Michigan Law Leaves Library's Internet Filters Open to Debate

By PAMELA MENDELS Bio
For three days this week, the only way for patrons to get unfiltered access to the Internet on terminals in the public library of Georgetown Township, Mich., was to plunk down $100 an hour.

Now, no amount of money will buy an unrestricted view.

Late Wednesday, the Township Supervisor, Henry Hilbrand, announced that filters to block access to sexually explicit material would be installed on all eight terminals in the town's one public library. And he said he believed the action was acceptable under a new Michigan State law regarding public library filtering.

Not so, said a representative of the Michigan Library Association. She said that under her reading of the law, libraries that use filtering are also required to set aside at least one terminal with full Internet access.

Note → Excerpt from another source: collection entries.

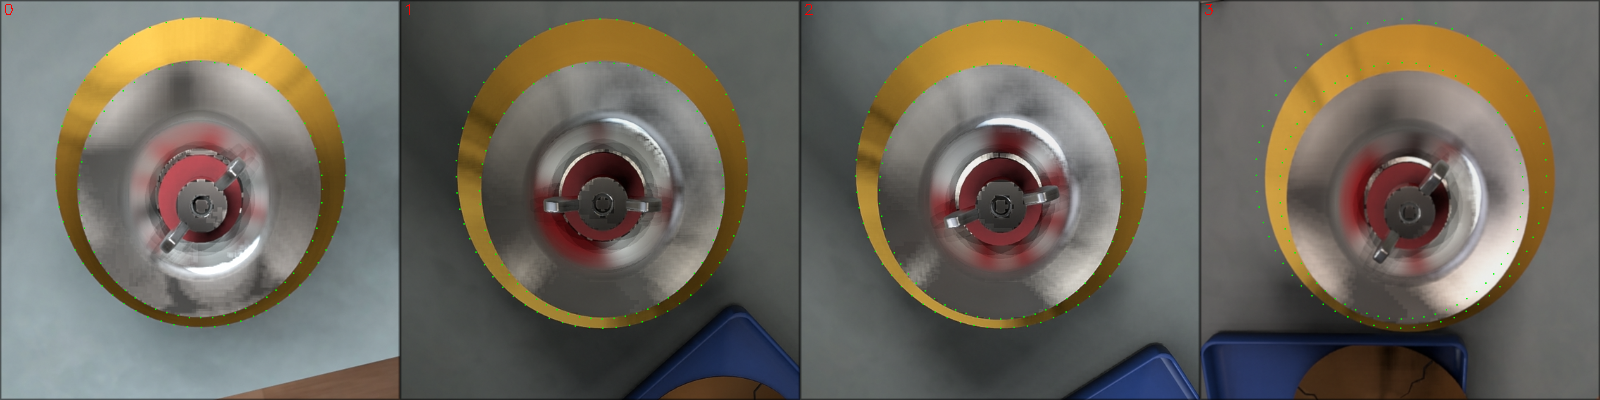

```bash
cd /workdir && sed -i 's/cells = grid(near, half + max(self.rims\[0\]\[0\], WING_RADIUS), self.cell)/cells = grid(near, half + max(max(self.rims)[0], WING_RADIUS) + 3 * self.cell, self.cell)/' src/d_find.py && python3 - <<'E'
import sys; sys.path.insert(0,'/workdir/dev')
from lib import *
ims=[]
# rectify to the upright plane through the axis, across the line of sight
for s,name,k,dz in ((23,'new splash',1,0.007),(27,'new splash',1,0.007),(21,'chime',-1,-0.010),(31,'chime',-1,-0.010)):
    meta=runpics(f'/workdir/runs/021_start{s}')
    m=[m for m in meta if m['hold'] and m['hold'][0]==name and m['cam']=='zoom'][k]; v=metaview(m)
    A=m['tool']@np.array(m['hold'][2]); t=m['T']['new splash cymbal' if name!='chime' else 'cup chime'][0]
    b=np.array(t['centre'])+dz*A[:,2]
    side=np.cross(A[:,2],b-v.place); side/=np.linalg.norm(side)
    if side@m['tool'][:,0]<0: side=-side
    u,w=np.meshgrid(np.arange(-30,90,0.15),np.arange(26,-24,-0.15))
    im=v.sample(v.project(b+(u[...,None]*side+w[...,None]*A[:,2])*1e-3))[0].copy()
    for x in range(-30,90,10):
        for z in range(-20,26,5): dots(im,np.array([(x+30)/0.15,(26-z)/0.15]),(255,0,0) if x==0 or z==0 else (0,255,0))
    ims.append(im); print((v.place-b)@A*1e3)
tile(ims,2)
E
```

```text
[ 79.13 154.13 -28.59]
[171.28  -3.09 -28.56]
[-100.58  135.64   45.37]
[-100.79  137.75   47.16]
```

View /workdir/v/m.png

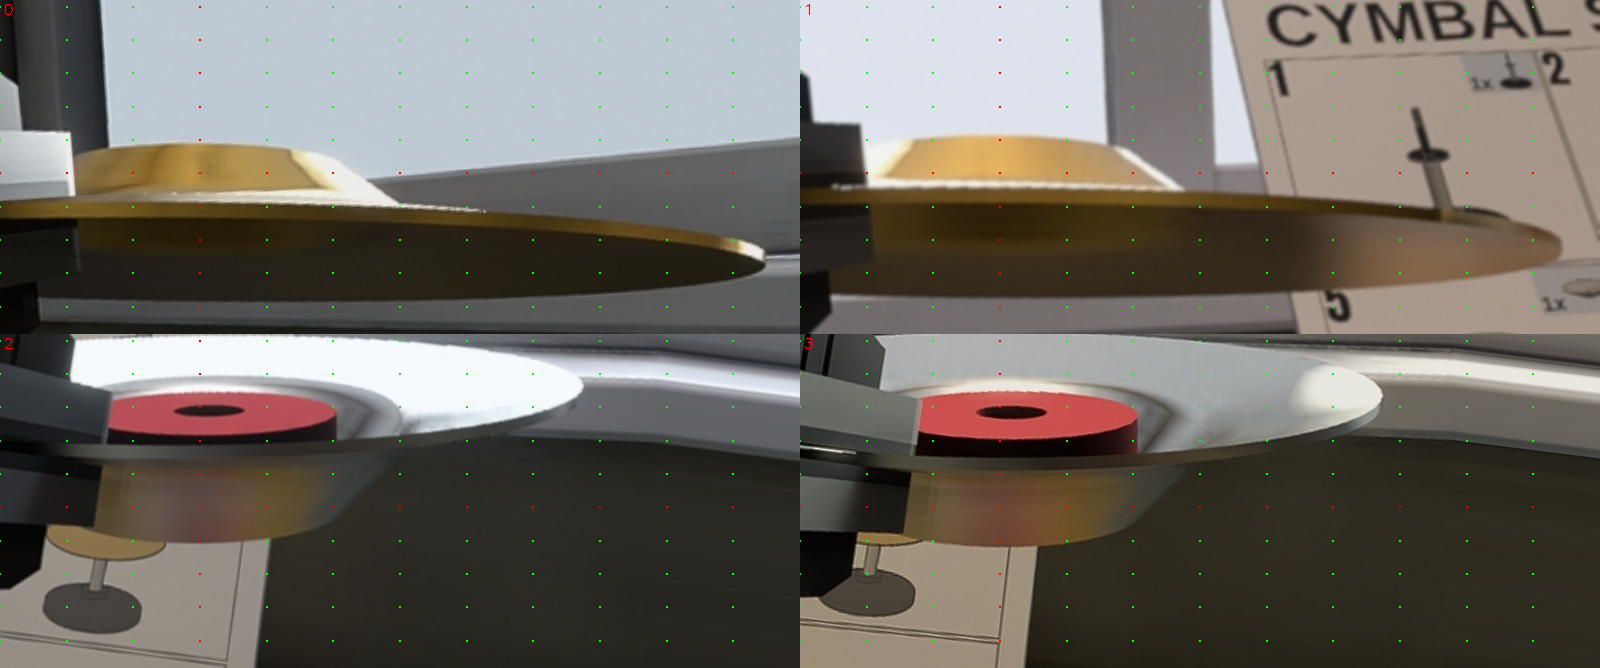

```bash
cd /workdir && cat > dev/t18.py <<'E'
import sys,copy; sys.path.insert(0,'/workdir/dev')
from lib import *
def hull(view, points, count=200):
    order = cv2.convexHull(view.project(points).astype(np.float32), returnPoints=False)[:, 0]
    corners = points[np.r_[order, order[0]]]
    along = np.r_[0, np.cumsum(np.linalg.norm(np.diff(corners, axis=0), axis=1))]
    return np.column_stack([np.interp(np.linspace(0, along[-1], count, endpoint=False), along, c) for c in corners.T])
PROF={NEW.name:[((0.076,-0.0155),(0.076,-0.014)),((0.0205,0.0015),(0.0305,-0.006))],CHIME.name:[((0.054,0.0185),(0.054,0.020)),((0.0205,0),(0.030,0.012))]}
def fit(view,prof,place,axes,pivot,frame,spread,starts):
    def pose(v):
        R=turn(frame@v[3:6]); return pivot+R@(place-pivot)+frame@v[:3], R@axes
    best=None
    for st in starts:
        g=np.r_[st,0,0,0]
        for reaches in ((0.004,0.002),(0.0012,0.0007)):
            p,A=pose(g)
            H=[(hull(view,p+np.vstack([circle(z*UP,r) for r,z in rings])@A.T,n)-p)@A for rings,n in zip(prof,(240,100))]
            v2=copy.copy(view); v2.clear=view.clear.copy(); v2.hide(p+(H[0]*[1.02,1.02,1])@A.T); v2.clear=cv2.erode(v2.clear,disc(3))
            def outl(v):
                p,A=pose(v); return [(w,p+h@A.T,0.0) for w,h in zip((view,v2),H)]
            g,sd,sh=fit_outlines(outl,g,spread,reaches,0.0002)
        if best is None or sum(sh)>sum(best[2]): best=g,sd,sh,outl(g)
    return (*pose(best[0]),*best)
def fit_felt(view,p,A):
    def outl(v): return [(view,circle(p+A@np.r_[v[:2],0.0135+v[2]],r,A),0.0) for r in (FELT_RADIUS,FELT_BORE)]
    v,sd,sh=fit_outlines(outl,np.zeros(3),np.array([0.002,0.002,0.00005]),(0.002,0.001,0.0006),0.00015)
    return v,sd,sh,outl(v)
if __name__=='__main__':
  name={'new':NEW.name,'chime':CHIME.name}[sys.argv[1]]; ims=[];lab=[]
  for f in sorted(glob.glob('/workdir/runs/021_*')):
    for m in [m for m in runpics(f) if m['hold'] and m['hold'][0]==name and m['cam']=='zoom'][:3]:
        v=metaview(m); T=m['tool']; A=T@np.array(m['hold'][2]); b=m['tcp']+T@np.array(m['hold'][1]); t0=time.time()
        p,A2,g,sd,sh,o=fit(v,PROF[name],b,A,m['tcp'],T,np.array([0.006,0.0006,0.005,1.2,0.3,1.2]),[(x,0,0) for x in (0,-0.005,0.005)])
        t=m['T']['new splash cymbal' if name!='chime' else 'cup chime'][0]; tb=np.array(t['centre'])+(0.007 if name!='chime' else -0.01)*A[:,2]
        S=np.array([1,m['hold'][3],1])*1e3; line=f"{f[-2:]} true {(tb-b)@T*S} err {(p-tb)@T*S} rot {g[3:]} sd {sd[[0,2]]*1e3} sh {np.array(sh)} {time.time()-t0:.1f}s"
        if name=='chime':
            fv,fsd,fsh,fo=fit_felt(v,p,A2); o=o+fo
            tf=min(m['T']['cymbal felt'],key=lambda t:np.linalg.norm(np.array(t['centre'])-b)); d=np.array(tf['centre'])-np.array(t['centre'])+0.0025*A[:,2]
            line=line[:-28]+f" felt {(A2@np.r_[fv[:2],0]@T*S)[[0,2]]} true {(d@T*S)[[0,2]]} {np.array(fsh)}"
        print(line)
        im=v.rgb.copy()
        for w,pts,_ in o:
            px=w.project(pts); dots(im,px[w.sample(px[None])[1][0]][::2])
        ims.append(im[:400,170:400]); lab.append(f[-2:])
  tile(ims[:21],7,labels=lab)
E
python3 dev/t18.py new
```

Whatever the case, Georgetown Township has become one of the latest localities to find itself in the middle of a debate that pits free-speech advocates who want full access to the Internet against public libraries that seek desire to shield young patrons from inappropriate material online.

The township is not the only place in the United States where filters are going up on all library terminals, regardless of whether they are used by adults or children.

Ann Beeson, a lawyer for the American Civil Liberties Union, said she knew of 5 to 10 public library systems across the country that have an only-filtered-access policy. Perhaps the most recent to join the group is the public library in Oak Ridge, Tenn., which last week put filters on all 12 of its patron terminals with Internet access.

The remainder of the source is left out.